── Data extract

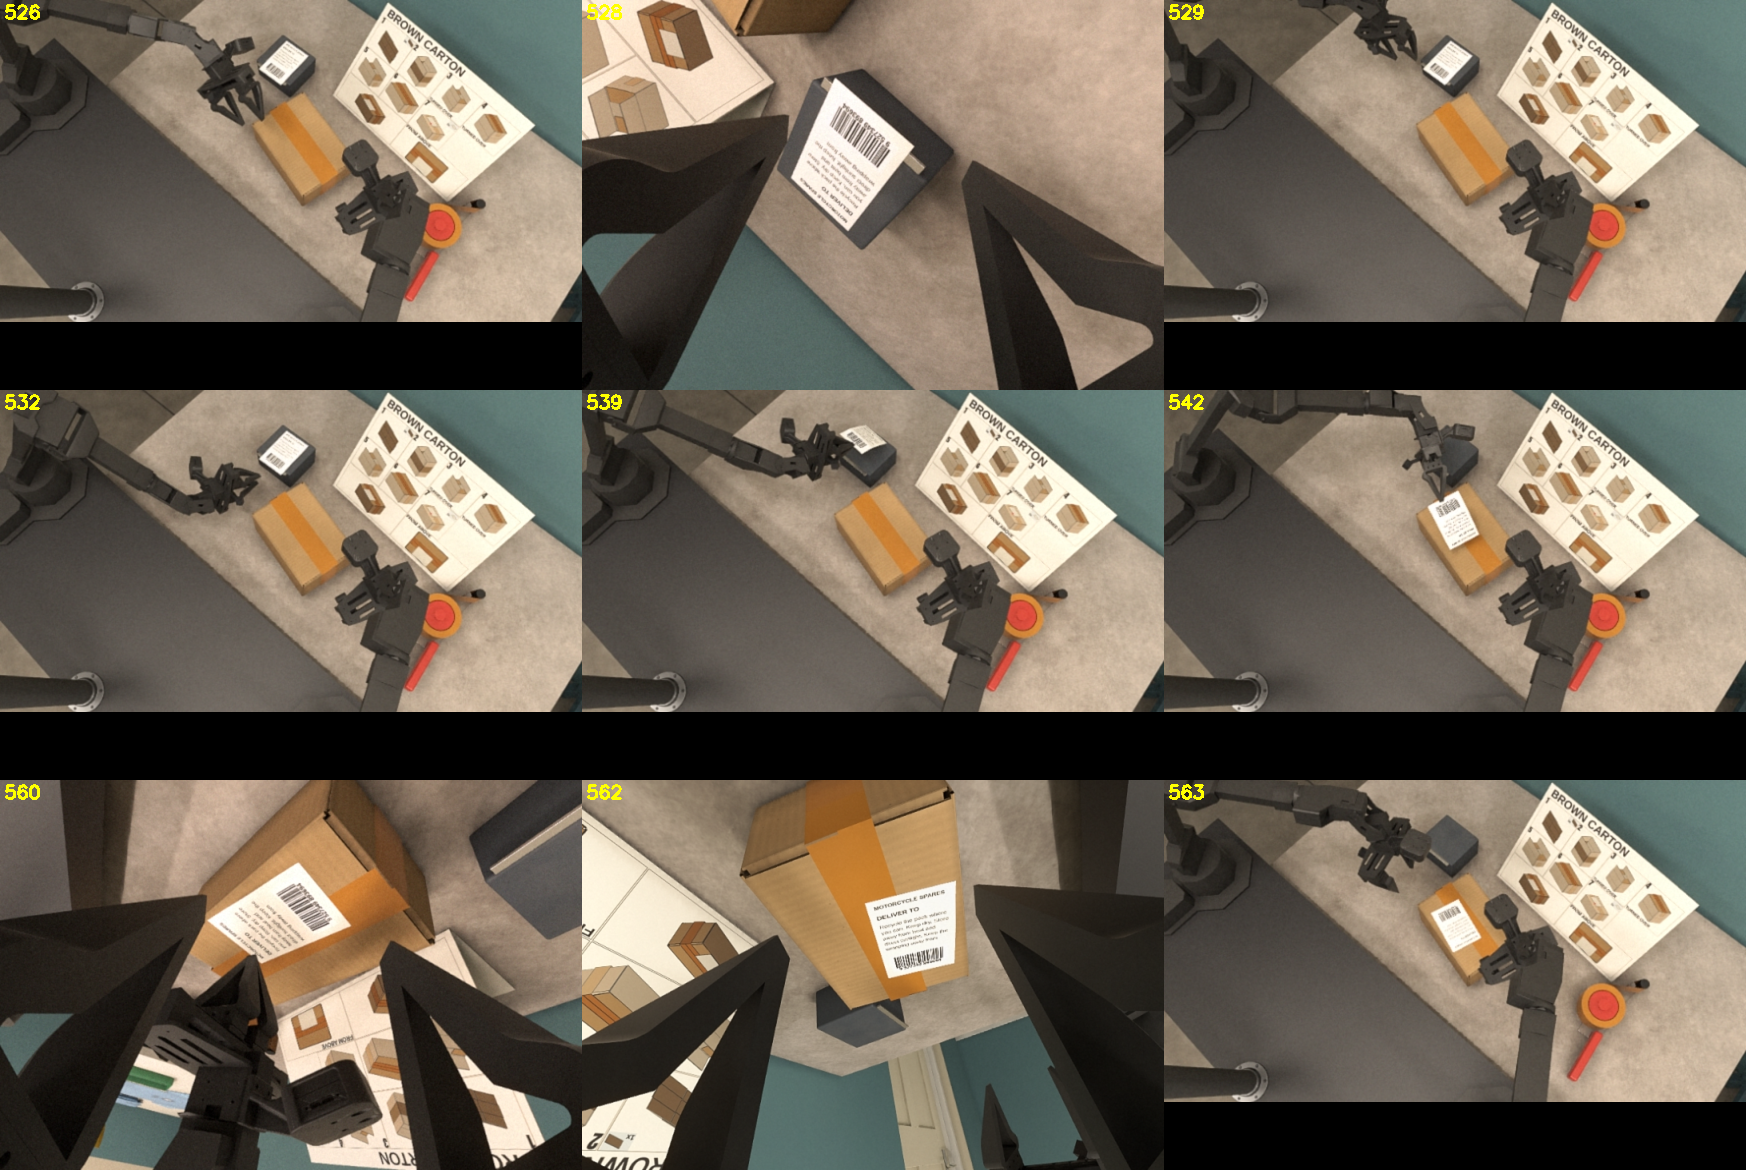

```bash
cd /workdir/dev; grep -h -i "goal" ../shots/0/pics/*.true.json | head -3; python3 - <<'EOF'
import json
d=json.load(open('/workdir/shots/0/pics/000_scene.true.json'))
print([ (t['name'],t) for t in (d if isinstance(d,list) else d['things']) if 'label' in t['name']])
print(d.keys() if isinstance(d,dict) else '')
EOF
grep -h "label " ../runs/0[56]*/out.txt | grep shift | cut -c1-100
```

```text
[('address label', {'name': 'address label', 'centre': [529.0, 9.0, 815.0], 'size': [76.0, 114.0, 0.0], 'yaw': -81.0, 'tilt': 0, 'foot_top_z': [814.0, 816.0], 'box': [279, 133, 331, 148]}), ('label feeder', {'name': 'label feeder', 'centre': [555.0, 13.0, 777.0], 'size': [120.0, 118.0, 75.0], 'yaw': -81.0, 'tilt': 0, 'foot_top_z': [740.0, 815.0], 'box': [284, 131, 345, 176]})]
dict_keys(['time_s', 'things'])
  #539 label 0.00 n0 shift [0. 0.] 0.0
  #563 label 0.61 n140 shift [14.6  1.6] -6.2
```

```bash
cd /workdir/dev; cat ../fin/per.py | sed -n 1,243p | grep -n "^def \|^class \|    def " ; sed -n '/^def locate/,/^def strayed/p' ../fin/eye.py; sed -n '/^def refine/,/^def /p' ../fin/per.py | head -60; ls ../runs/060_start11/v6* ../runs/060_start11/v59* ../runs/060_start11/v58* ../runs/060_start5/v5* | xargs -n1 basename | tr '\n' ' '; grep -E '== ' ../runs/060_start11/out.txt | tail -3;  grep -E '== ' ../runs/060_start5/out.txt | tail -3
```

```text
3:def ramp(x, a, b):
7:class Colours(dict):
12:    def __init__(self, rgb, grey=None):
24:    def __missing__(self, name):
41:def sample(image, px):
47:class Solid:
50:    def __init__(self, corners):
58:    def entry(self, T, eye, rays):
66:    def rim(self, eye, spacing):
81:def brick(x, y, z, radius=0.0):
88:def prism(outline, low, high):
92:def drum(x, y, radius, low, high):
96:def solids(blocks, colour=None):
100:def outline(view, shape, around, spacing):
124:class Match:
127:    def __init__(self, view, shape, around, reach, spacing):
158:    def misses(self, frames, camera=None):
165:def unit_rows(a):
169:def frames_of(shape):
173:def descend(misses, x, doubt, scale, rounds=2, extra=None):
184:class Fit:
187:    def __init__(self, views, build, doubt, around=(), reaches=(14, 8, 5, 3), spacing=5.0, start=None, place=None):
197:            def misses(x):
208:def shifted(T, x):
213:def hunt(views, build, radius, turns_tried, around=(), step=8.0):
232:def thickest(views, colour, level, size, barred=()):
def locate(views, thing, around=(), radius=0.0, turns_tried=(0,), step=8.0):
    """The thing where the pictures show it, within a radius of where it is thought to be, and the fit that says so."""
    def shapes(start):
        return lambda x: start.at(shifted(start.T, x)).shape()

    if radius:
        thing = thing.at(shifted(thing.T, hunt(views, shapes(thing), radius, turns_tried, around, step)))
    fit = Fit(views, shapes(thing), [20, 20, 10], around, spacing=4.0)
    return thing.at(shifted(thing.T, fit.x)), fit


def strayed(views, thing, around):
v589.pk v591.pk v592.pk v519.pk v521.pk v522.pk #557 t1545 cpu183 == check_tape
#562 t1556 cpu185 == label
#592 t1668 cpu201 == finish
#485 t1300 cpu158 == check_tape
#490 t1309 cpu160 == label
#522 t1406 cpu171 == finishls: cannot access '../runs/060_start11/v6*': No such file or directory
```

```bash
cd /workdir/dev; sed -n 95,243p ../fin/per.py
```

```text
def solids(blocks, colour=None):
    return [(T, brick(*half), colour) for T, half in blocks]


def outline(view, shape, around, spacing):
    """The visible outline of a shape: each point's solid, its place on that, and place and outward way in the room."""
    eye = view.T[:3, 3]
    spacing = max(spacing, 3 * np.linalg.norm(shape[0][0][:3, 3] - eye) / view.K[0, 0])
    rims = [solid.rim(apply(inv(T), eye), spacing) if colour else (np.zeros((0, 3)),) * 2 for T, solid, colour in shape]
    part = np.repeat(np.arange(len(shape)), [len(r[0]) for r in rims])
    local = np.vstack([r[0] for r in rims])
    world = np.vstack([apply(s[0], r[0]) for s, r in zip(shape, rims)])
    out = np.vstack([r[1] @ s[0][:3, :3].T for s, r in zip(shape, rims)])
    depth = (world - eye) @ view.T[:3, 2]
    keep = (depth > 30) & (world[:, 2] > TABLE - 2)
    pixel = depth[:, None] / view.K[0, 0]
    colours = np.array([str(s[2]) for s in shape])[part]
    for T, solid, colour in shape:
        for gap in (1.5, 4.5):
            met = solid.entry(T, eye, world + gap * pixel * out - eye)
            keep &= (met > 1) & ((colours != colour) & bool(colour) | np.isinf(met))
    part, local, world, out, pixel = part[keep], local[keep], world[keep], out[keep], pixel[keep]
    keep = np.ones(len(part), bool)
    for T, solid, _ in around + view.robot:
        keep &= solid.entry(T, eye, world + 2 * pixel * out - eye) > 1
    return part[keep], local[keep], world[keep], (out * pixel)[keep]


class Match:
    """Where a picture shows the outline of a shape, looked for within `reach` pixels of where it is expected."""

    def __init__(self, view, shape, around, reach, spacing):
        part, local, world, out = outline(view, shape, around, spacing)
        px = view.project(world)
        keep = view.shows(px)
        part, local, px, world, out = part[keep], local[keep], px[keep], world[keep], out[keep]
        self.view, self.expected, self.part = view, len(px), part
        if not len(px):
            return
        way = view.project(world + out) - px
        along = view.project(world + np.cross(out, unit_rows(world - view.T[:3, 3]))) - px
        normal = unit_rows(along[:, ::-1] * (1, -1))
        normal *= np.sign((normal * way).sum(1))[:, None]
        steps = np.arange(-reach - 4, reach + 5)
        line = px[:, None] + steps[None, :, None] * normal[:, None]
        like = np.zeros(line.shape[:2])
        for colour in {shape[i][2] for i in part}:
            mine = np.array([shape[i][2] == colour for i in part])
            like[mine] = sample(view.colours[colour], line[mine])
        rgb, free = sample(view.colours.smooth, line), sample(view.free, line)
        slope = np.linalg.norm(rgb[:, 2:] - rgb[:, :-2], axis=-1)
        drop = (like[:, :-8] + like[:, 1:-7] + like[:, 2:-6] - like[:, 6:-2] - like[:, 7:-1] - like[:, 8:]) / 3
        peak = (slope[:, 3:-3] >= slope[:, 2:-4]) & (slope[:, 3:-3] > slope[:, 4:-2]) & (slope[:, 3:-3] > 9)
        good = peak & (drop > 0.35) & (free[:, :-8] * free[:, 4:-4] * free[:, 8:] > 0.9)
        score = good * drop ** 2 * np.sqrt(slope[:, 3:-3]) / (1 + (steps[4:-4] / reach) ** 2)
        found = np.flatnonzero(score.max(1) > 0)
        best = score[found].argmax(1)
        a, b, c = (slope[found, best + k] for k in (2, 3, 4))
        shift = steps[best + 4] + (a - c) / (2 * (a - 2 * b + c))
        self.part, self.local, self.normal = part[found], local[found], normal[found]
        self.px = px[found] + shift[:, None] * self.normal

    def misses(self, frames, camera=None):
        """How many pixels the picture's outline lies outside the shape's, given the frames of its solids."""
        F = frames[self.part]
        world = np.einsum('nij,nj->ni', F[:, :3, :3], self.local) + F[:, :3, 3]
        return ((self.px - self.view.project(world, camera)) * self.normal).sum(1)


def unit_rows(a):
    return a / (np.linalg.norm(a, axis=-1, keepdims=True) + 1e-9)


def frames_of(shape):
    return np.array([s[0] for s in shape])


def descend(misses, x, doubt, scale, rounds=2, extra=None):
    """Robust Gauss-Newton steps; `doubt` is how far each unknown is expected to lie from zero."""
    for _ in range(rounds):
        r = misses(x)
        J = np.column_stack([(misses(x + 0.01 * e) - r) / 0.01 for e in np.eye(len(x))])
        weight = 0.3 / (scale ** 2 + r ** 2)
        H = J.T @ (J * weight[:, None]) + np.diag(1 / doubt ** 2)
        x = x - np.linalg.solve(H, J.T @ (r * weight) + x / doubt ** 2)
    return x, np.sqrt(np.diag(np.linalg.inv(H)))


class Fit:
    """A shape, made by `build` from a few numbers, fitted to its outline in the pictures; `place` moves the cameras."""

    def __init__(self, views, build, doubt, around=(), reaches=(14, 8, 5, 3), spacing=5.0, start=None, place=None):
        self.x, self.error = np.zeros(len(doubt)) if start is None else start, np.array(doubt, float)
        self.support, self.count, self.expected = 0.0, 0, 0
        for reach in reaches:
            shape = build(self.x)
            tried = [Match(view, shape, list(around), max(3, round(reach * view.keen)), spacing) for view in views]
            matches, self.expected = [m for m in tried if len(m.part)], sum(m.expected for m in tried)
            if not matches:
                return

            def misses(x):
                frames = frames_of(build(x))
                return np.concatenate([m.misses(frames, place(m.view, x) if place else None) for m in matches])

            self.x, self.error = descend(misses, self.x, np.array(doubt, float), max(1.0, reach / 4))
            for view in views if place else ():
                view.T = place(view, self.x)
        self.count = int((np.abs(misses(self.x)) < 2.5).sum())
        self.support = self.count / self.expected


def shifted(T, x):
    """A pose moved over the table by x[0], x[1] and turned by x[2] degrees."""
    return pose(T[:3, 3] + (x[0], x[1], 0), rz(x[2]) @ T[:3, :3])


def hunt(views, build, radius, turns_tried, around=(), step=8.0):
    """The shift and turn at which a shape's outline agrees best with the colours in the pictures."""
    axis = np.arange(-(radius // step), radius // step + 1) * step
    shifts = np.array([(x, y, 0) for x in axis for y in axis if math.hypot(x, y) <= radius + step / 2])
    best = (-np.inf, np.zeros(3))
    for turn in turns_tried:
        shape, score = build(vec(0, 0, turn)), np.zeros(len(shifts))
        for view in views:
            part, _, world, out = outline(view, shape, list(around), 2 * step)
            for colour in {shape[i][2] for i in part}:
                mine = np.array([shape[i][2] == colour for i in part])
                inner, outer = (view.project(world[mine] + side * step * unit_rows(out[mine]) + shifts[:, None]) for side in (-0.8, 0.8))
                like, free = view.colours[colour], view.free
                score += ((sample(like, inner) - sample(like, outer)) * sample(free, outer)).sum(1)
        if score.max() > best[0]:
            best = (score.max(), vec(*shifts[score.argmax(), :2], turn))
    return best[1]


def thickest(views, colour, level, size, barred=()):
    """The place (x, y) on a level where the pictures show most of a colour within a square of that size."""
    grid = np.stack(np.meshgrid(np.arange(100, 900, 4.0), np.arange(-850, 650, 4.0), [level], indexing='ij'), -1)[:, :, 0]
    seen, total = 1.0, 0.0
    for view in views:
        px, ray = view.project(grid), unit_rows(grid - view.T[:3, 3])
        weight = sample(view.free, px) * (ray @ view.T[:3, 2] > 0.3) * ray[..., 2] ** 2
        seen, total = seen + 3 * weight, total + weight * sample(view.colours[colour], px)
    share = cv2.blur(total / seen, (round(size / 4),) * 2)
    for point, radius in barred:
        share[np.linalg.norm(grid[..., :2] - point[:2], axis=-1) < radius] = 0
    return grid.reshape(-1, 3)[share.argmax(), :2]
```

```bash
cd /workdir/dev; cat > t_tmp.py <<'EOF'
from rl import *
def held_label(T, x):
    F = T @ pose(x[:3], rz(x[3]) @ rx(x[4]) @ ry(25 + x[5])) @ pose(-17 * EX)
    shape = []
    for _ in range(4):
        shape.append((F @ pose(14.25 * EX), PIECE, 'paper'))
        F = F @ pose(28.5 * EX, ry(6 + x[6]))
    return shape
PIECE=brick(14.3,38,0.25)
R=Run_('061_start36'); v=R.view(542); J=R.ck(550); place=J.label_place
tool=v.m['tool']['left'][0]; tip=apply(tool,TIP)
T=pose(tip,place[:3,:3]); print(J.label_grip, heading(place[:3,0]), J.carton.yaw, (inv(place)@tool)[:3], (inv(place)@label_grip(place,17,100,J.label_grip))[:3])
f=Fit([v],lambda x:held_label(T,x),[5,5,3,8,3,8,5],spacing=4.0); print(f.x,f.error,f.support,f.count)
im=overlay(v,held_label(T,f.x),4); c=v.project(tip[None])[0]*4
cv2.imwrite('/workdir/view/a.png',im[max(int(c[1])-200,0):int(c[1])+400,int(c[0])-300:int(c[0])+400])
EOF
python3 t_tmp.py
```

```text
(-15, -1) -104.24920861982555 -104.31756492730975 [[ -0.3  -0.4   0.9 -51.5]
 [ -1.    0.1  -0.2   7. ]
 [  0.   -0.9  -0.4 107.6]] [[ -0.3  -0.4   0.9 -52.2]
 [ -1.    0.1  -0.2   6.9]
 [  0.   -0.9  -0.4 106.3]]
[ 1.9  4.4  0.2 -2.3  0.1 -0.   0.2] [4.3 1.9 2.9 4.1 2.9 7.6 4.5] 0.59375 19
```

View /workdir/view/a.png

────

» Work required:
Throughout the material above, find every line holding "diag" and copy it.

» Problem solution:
        H = J.T @ (J * weight[:, None]) + np.diag(1 / doubt ** 2)
    return x, np.sqrt(np.diag(np.linalg.inv(H)))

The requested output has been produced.